Fast schlaflos verbrachte auch Swinde die Nacht. Sie ließ kaum ein Auge von ihrem Gefangenen, den sie an einen Baum gebunden hatte. Anfangs setzte sie sich in der Nähe ins Gras, doch immer wieder sprang sie auf, umkreiste den Baum wie ein Raubtier und zeigte Slawomir ihre Krallen, wobei sie ihm unermüdlich dieselben Vorwürfe machte und allerlei unbestimmte Drohungen ausstieß. Zum Hühnerschmaus kam sie zu uns ans Feuer, verschlang heißhungrig anderthalb Huhn und stand dann auf, um ihm die übriggebliebene Hälfte zu bringen. Als er ablehnte, aß sie auch diese. Wäre sie nun – nach seinem Willen – eine verkohlte Leiche auf dem Grunde des Sees, bemerkte sie dazu mit bitterem Spott, würde es ihr wohl nicht so gut schmecken. Slawomir schwieg zu allem und blickte nur starr vor sich hin.
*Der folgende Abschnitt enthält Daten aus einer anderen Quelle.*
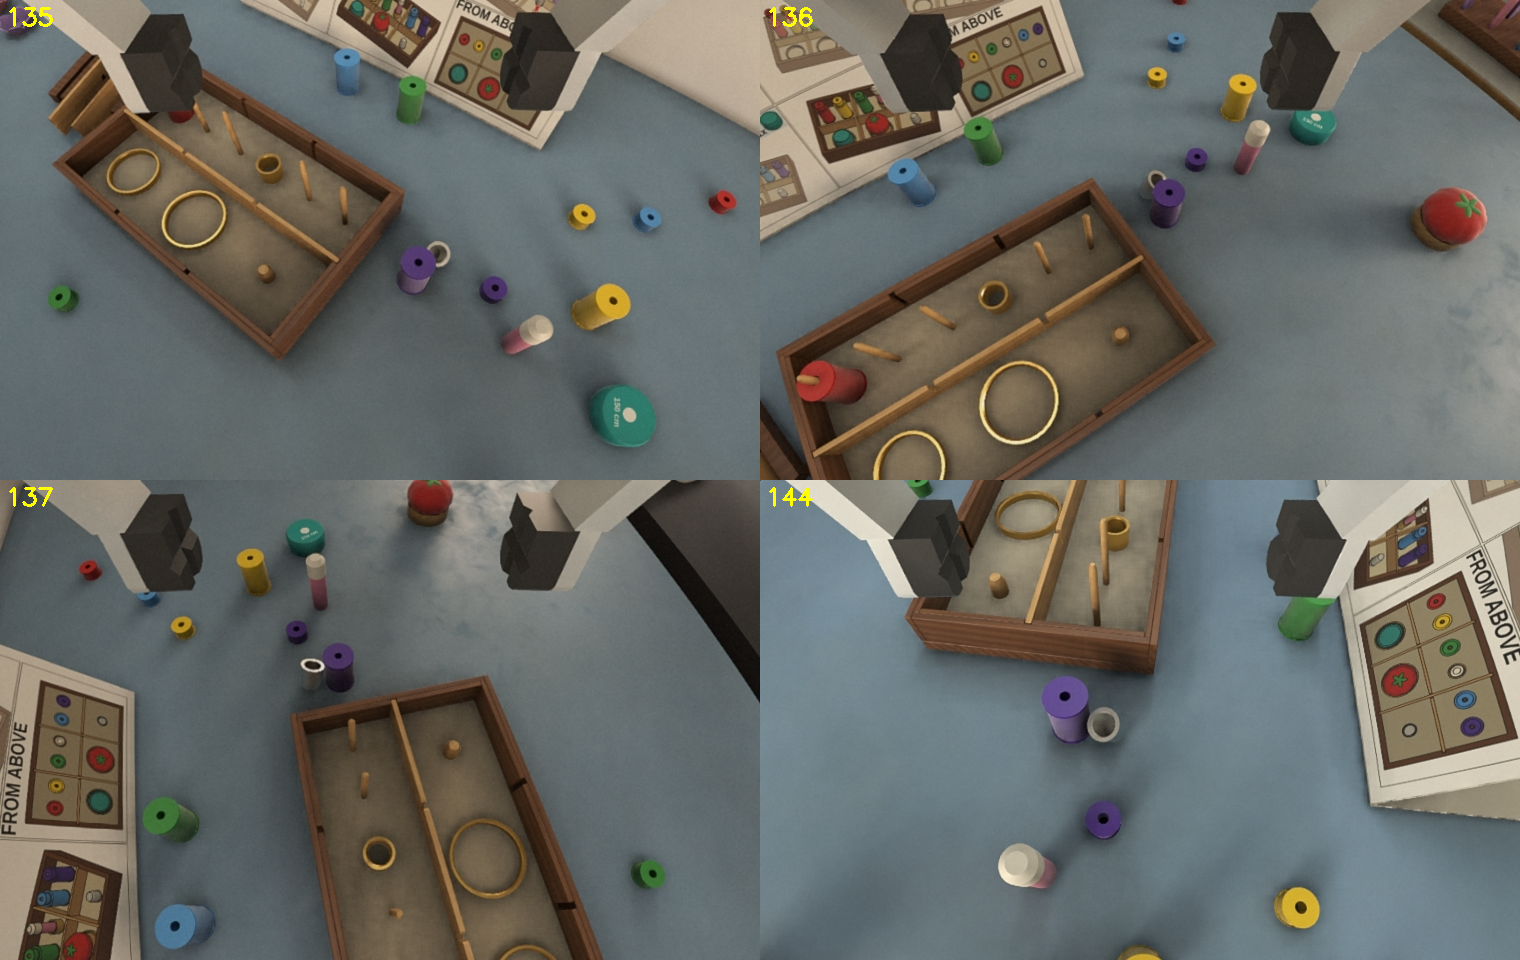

Später bettete sie sich in seiner Nähe, schlief aber kaum und vergewisserte sich alle Augenblicke, dass er noch da war.
Nachdem wir gegessen hatten, gingen Odo und ich beiseite, um zu beraten. Mein Amtsgefährte war anfangs dafür, den Gefangenen gleich am nächsten Morgen mit dem Totenschiff zurückzuschicken. Er fand, dass unsere Lage durch ihn nur schwieriger wurde und dass es nicht unserem Auftrag entsprach, einen Fürsten der Obodriten gefangen zu nehmen. Er hatte recht, aber ich glaube, er wollte Slawomir aus einem anderen Grunde schnell wieder loswerden. Er ertrug einfach nicht, dass ein weibliches Wesen – noch dazu ein so reizvolles wie Swinde – in seiner Gegenwart die blauen Augen nur immerfort auf einen anderen richtete. Er verstand nicht, dass seine hochherzige Befreiungstat – und der Ruhm dafür gebührt tatsächlich nur ihm – nicht durch Dankbarkeit, Bewunderung oder gar mehr gewürdigt wurde. Er nannte Swinde nur noch verächtlich „Warattos Tochter“, die „wehrhafte Jungfrau“, das „wütige Biest“ oder die „mordende Braut“ und warf ihr scheele Blicke zu.
Ich widersprach seiner Meinung und legte dar, dass uns die Gefangennahme des Slawomir einen Vorteil brächte: Wir könnten ihn gegen die vier vornehmen Franken und Sachsen austauschen. Danach würden wir erneut in Freundschafts- und Bündnisverhandlungen eintreten. Ich glaubte, sicher zu sein, dass uns der junge Knes trotz allem nicht gram war. Das bewies für mich schon seine Untätigkeit auf dem Schiff.